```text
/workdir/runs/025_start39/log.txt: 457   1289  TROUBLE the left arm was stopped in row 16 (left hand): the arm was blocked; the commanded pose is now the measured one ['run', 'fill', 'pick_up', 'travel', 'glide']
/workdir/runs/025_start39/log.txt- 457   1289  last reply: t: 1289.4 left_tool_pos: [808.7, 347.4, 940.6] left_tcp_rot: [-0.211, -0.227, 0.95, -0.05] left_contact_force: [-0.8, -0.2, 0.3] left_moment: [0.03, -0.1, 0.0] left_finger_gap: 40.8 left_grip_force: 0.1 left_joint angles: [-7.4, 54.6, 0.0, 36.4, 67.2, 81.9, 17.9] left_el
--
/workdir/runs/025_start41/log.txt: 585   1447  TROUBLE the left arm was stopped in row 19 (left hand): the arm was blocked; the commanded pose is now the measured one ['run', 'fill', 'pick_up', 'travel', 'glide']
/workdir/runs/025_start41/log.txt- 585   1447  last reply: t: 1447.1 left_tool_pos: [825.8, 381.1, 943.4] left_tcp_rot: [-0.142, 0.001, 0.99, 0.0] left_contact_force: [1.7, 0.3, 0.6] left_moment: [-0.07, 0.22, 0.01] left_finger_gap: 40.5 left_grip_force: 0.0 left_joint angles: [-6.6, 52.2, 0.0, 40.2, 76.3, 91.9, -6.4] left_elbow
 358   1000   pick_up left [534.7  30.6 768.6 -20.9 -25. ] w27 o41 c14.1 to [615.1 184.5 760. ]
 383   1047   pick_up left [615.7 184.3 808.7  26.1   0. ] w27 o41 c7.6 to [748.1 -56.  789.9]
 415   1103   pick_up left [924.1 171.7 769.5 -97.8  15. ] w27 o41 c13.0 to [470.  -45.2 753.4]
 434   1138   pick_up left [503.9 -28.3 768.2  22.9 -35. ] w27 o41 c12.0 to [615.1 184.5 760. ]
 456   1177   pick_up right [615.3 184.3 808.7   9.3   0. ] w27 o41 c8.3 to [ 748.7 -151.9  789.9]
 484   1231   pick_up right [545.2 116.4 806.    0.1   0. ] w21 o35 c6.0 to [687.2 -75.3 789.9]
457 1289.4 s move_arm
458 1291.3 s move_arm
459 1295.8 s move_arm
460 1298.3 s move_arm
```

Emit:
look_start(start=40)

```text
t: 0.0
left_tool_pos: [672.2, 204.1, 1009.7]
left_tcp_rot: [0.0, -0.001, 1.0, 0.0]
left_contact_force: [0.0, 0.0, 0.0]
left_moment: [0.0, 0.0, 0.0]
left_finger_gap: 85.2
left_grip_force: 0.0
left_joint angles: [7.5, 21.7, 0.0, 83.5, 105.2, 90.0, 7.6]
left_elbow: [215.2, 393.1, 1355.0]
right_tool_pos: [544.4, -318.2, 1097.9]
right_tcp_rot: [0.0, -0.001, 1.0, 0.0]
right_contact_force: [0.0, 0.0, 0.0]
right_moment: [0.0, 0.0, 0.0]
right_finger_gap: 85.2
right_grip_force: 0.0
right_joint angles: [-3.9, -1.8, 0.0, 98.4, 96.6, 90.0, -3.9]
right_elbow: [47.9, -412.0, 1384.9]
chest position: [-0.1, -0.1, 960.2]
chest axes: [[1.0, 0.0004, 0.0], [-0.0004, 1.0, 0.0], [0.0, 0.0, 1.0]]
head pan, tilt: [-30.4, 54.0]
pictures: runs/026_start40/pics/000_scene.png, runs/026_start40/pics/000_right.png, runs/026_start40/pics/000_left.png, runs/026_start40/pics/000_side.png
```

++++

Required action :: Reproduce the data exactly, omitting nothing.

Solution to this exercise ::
```text
/workdir/runs/025_start39/log.txt: 457   1289  TROUBLE the left arm was stopped in row 16 (left hand): the arm was blocked; the commanded pose is now the measured one ['run', 'fill', 'pick_up', 'travel', 'glide']
/workdir/runs/025_start39/log.txt- 457   1289  last reply: t: 1289.4 left_tool_pos: [808.7, 347.4, 940.6] left_tcp_rot: [-0.211, -0.227, 0.95, -0.05] left_contact_force: [-0.8, -0.2, 0.3] left_moment: [0.03, -0.1, 0.0] left_finger_gap: 40.8 left_grip_force: 0.1 left_joint angles: [-7.4, 54.6, 0.0, 36.4, 67.2, 81.9, 17.9] left_el
--
/workdir/runs/025_start41/log.txt: 585   1447  TROUBLE the left arm was stopped in row 19 (left hand): the arm was blocked; the commanded pose is now the measured one ['run', 'fill', 'pick_up', 'travel', 'glide']
/workdir/runs/025_start41/log.txt- 585   1447  last reply: t: 1447.1 left_tool_pos: [825.8, 381.1, 943.4] left_tcp_rot: [-0.142, 0.001, 0.99, 0.0] left_contact_force: [1.7, 0.3, 0.6] left_moment: [-0.07, 0.22, 0.01] left_finger_gap: 40.5 left_grip_force: 0.0 left_joint angles: [-6.6, 52.2, 0.0, 40.2, 76.3, 91.9, -6.4] left_elbow
 358   1000   pick_up left [534.7  30.6 768.6 -20.9 -25. ] w27 o41 c14.1 to [615.1 184.5 760. ]
 383   1047   pick_up left [615.7 184.3 808.7  26.1   0. ] w27 o41 c7.6 to [748.1 -56.  789.9]
 415   1103   pick_up left [924.1 171.7 769.5 -97.8  15. ] w27 o41 c13.0 to [470.  -45.2 753.4]
 434   1138   pick_up left [503.9 -28.3 768.2  22.9 -35. ] w27 o41 c12.0 to [615.1 184.5 760. ]
 456   1177   pick_up right [615.3 184.3 808.7   9.3   0. ] w27 o41 c8.3 to [ 748.7 -151.9  789.9]
 484   1231   pick_up right [545.2 116.4 806.    0.1   0. ] w21 o35 c6.0 to [687.2 -75.3 789.9]
457 1289.4 s move_arm
458 1291.3 s move_arm
459 1295.8 s move_arm
460 1298.3 s move_arm
```

Emit:
look_start(start=40)

```text
t: 0.0
left_tool_pos: [672.2, 204.1, 1009.7]
left_tcp_rot: [0.0, -0.001, 1.0, 0.0]
left_contact_force: [0.0, 0.0, 0.0]
left_moment: [0.0, 0.0, 0.0]
left_finger_gap: 85.2
left_grip_force: 0.0
left_joint angles: [7.5, 21.7, 0.0, 83.5, 105.2, 90.0, 7.6]
left_elbow: [215.2, 393.1, 1355.0]
right_tool_pos: [544.4, -318.2, 1097.9]
right_tcp_rot: [0.0, -0.001, 1.0, 0.0]
right_contact_force: [0.0, 0.0, 0.0]
right_moment: [0.0, 0.0, 0.0]
right_finger_gap: 85.2
right_grip_force: 0.0
right_joint angles: [-3.9, -1.8, 0.0, 98.4, 96.6, 90.0, -3.9]
right_elbow: [47.9, -412.0, 1384.9]
chest position: [-0.1, -0.1, 960.2]
chest axes: [[1.0, 0.0004, 0.0], [-0.0004, 1.0, 0.0], [0.0, 0.0, 1.0]]
head pan, tilt: [-30.4, 54.0]
pictures: runs/026_start40/pics/000_scene.png, runs/026_start40/pics/000_right.png, runs/026_start40/pics/000_left.png, runs/026_start40/pics/000_side.png
```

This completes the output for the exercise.